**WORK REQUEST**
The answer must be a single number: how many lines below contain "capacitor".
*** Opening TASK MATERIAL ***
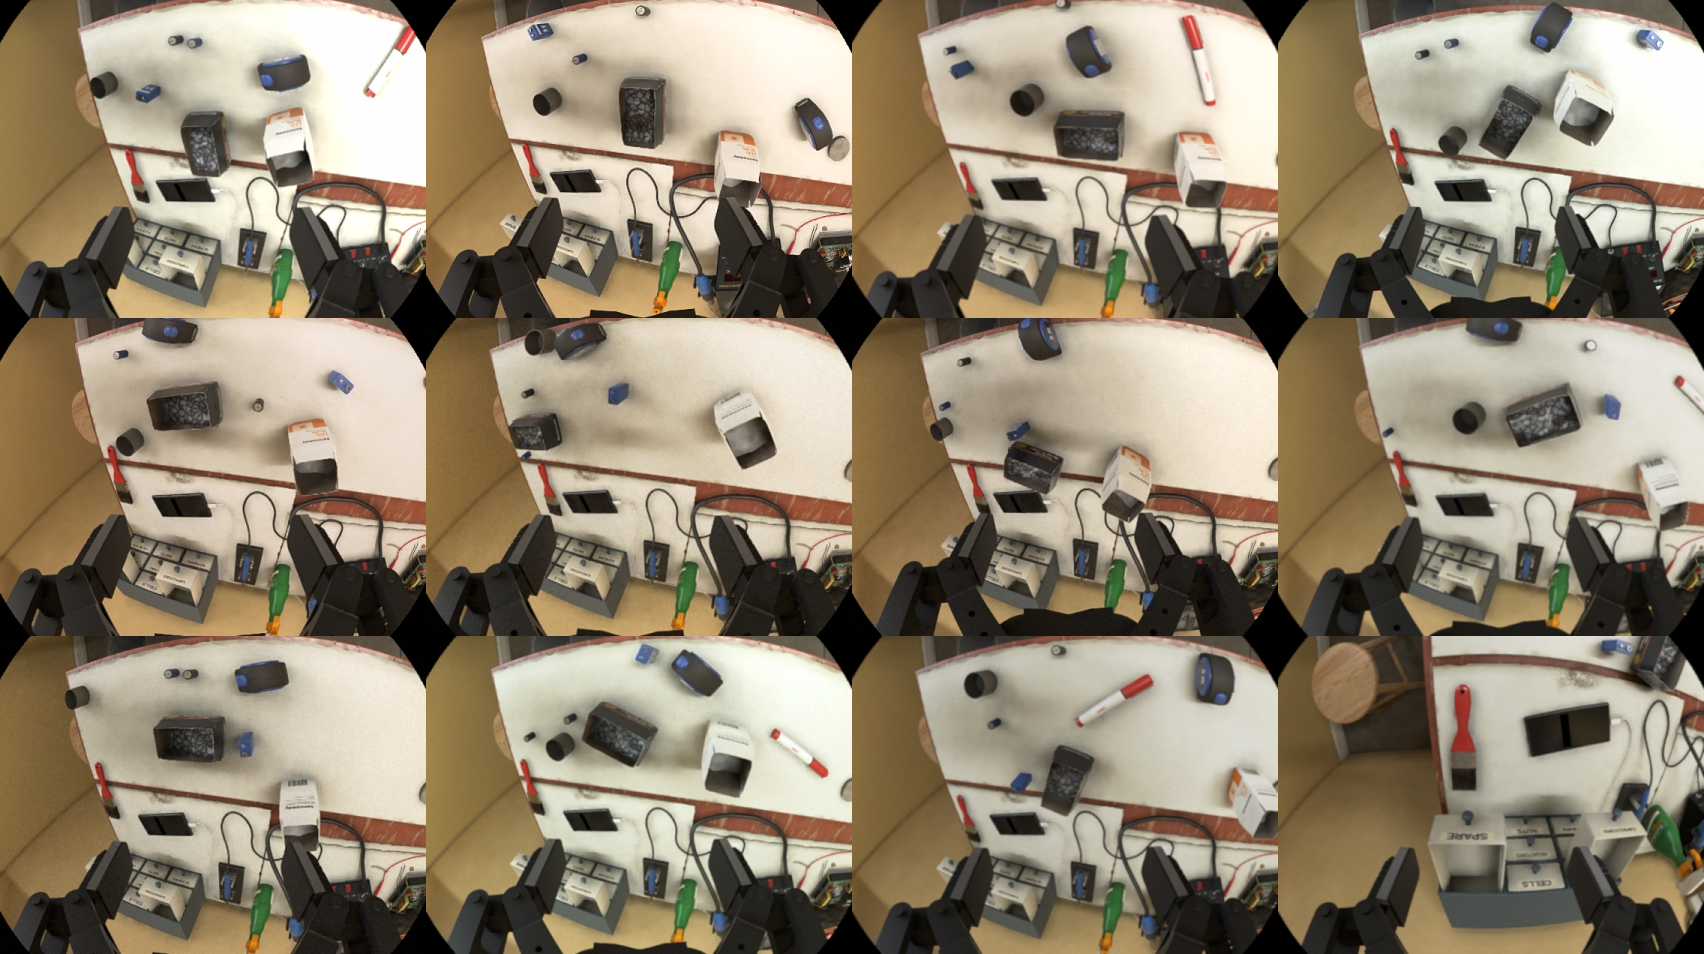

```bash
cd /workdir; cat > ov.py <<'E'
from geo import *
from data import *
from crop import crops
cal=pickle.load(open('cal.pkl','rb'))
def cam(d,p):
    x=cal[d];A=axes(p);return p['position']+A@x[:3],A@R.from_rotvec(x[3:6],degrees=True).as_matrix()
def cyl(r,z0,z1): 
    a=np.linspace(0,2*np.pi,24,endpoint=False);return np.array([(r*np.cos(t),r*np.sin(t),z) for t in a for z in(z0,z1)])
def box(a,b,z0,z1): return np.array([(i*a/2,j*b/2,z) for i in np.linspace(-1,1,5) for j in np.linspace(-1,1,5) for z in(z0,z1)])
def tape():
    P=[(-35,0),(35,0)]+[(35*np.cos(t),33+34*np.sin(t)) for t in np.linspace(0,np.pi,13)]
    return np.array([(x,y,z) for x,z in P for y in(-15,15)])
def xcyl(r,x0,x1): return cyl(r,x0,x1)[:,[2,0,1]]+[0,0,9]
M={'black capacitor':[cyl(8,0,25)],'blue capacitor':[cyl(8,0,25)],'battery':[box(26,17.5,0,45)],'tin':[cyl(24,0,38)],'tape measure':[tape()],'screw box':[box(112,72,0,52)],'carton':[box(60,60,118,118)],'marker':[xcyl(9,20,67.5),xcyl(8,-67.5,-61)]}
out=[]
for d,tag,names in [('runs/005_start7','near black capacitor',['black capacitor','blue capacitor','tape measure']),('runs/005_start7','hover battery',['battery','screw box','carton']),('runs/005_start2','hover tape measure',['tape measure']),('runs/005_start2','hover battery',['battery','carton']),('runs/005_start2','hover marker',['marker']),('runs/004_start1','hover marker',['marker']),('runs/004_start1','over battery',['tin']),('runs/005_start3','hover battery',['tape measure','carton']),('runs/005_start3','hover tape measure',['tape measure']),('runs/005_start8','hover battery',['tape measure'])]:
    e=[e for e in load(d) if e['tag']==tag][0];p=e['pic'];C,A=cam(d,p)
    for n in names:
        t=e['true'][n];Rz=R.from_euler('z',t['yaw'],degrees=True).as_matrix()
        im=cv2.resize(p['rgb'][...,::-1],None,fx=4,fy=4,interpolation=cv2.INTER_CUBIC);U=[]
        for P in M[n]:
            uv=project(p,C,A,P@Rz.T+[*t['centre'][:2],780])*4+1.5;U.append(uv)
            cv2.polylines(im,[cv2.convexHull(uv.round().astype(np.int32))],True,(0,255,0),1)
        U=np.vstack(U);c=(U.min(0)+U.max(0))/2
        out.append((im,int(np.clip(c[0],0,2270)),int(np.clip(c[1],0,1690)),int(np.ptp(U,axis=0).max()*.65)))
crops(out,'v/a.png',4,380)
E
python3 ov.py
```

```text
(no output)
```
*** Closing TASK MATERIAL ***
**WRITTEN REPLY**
2